1. Salzberg v. Sciabacucchi, 2020 WL 1280785, at *5 (Del. Mar. 18, 2020) (citing Stanford Law Sch. Secs. Class Action Clearinghouse & Cornerstone Research, Securities Class Action Filings 2018 Year in Review (2019)).
3. See, e.g., Ivan J. Dolowich, Esq., et al., The Impact of Cyan on Public Companies and the D&O Insurance Marketplace, Thomson Reuters, https://www.kdvlaw.com/wp-content/uploads/2018/05/Westlaw_5-10-18_Cyan_Case_KDV.pdf.
4. Sciabacucchi v. Salzberg, 2018 WL 6719718, at *6 (Del. Ch. Dec. 2018). While Blue Apron's provision differed slightly, the Delaware Supreme Court held that such difference in language was "immaterial" to its decision. Salzberg v. Sciabacucchi, 2020 WL 1280785, at *3 n.25 (Del. Mar. 18, 2020).
5. Salzberg v. Sciabacucchi, 2020 WL 1280785, at *4 (Del. Mar. 18, 2020).
6. Id. While the Court determined that federal-forum provisions survived a facial challenge, it left open the possibility that specific provisions might be invalid under an as-applied challenge.
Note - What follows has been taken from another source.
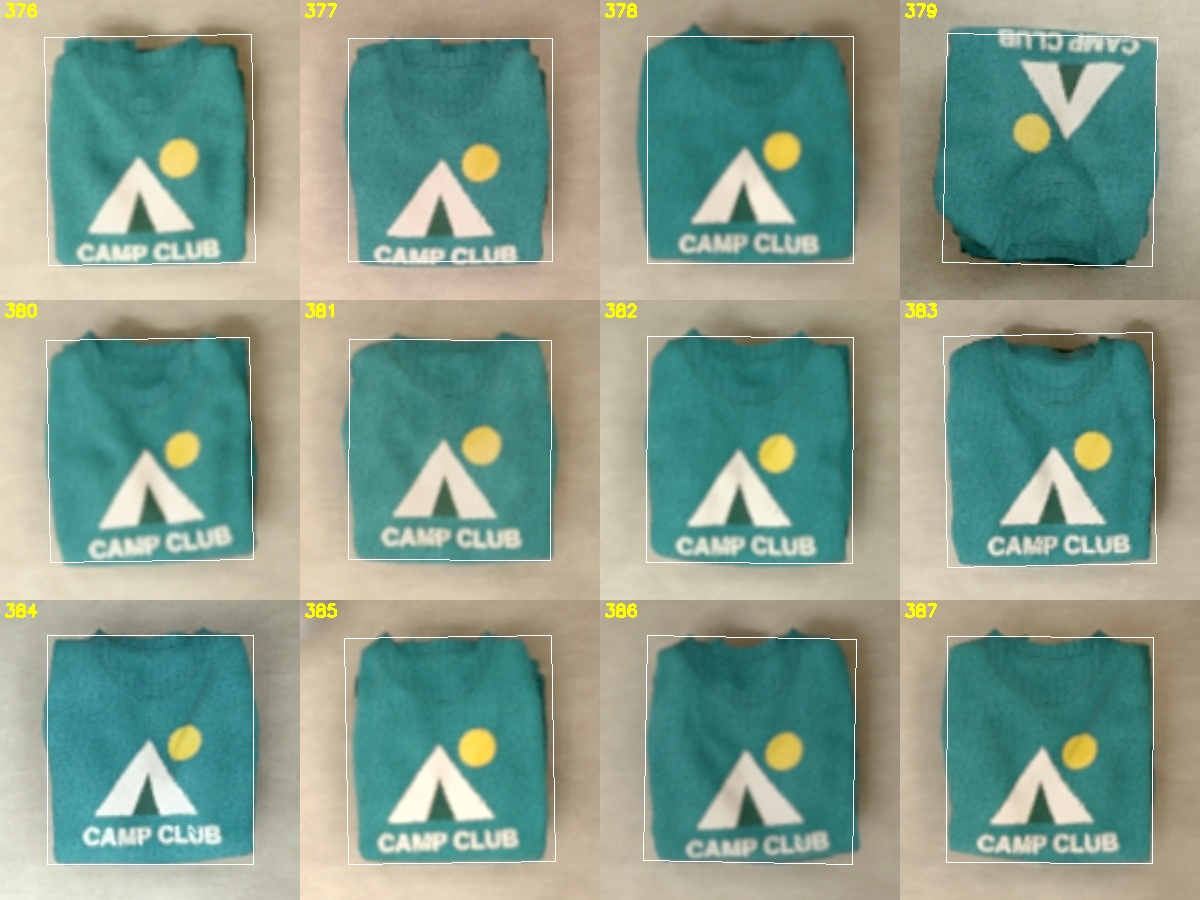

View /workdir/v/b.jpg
Id. at *21 (noting that the court was "not considering hypothetical, contextual situations regarding the adoption or application of FFPs.")
7. Sciabacucchi v. Salzberg, 2018 WL 6719718, at *1 (Del. Ch. Dec. 19, 2018).
8. Salzberg v. Sciabacucchi, 2020 WL 1280785, at *13 (Del. Mar. 18, 2020) (relying on ATP Tour, Inc. v. Deutscher Tennis Brand, 91 A.3d 554 (Del. 2014)).
9. Id. at *7.
10. Id. at *23.
12. Id. at *21 (citing M/S Bremen v. Zapata Off-Shore Co., 401 U.S. 1, 15 (1972)).